LEVOTHYROX OU HYDROXYCHLOROQUINE MEME COMBAT?

Jacques LEVY Avocat à la Cour

Nous vivons une période de pandémie et de grandes incertitudes, où s’affrontent médiatiquement les plus grands professeurs de médecine et les chercheurs autour d’essais concernant les divers traitements possibles pour lutter contre le coronavirus.

Je ne peux m’empêcher de rappeler comment l’ANSM a demandé aux laboratoires MERCK de mettre sur le marché un nouveau LEVOTHYROX au prétexte que le premier serait instable.

Les conditions de cette mise sur le marché ont été parfaitement contestées et critiquées par des chercheurs toulousains et anglais qui ont démontré qu’ elle avait été faite d’une manière inacceptable et que les prétendues études ne pouvaient, en aucun cas, rapporter la preuve de l’innocuité du médicament.

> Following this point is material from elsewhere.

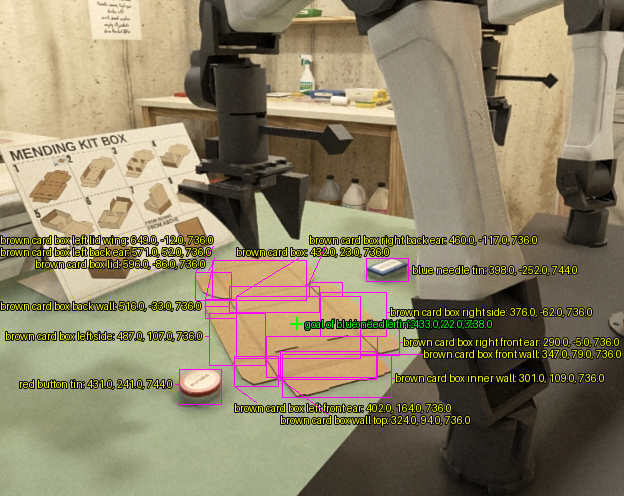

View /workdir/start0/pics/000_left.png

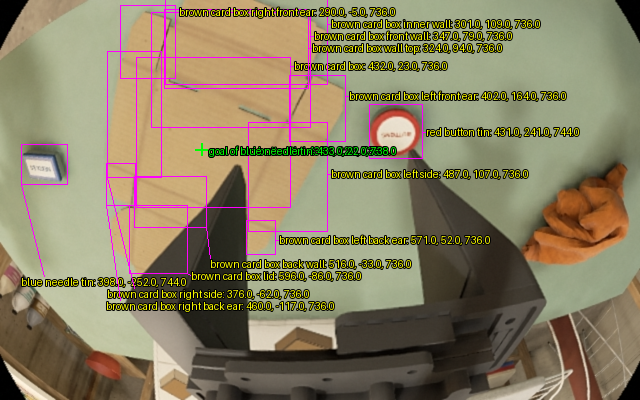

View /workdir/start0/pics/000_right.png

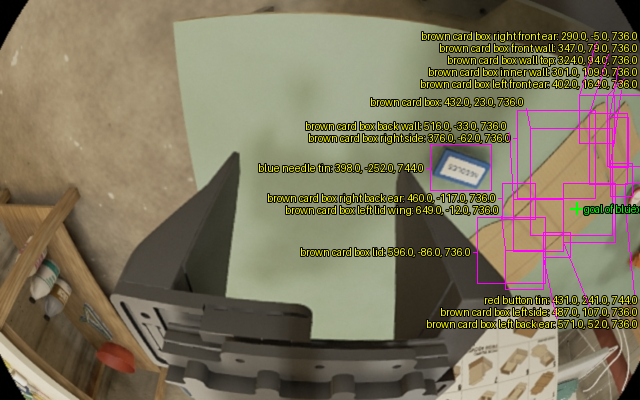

Cette légèreté a eu pour conséquence de rendre malades des centaines de milliers de patients qui ont souffert le martyre pendant plus d’un an jusqu’au moment où elles ont pu enfin changer de médicament ou se procurer de l’ancien LEVOTHYROX.

Toute la lumière n’est pas encore faite sur cette affaire, la Cour d’Appel de Toulouse et le tribunal judiciaire de Lyon étant saisis.

Les laboratoires MERCK avaient la bénédiction des autorités publiques et notamment de l’ANSM.

Aujourd’hui, les mêmes, assistés du « conseil scientifique » préconisent de ne pas autoriser tous les médecins à utiliser l’hydroxychloroquine, un médicament universellement connu, comme si malgré leurs échecs ils ne s’accrochaient qu’à des actes d’autorité stupides.

Qu’ainsi, même si l’épidémie s’atténue quelque peu, il n’existe aucun traitement ayant reçu le moindre aval des grands seigneurs de la médecine.

Il aura fallu le courage de Philippe DOUSTE-BLAZY, qui a recueilli une pétition de plus de 500.000 personnes, pour expliquer que dans la grave crise que nous traversons, il est d’abord utile de soigner avant de créer des oppositions entre les thèses des différentes sommités de la recherche.

Attendre encore c’est laisser mourir un certain nombre de personnes sans que l’on ait pu essayer de les guérir.

Peut-être que le traitement du professeur RAOULT n’est pas le traitement miracle, mais en tout cas il est certainement préférable à l’absence de traitement.

Par ailleurs une mesure consistant à créer une ségrégation par l’âge serait, incontestablement, anticonstitutionnelle et je dois dire que tous ceux que je connais et qui sont en bonne santé n’ont absolument pas l’intention de s’y soumettre.

Maintenir le confinement des plus de soixante cinq ans et renvoyer tous les enfants dans les écoles pour obliger les familles à revenir au travail est une mesure particulièrement incompréhensible.

Ce que j’ai découvert à travers le procès du LEVOTHYROX m’a permis d’apprécier à sa juste valeur l’influence considérable des grands laboratoires pharmaceutiques mais aussi l’assujettissement de certains grands médecins.

Je voudrais rendre hommage aux médecins de famille car ils sont eux aussi en première ligne et je trouve sincèrement qu’on les méprise beaucoup

Alors avant de laisser les vieux séquestrés dans les EPAHD ou chez eux, comme semble le décider le gouvernement, peut-être faudrait-il essayer de soigner les malades avant d’être obligé d’essayer de les sauver.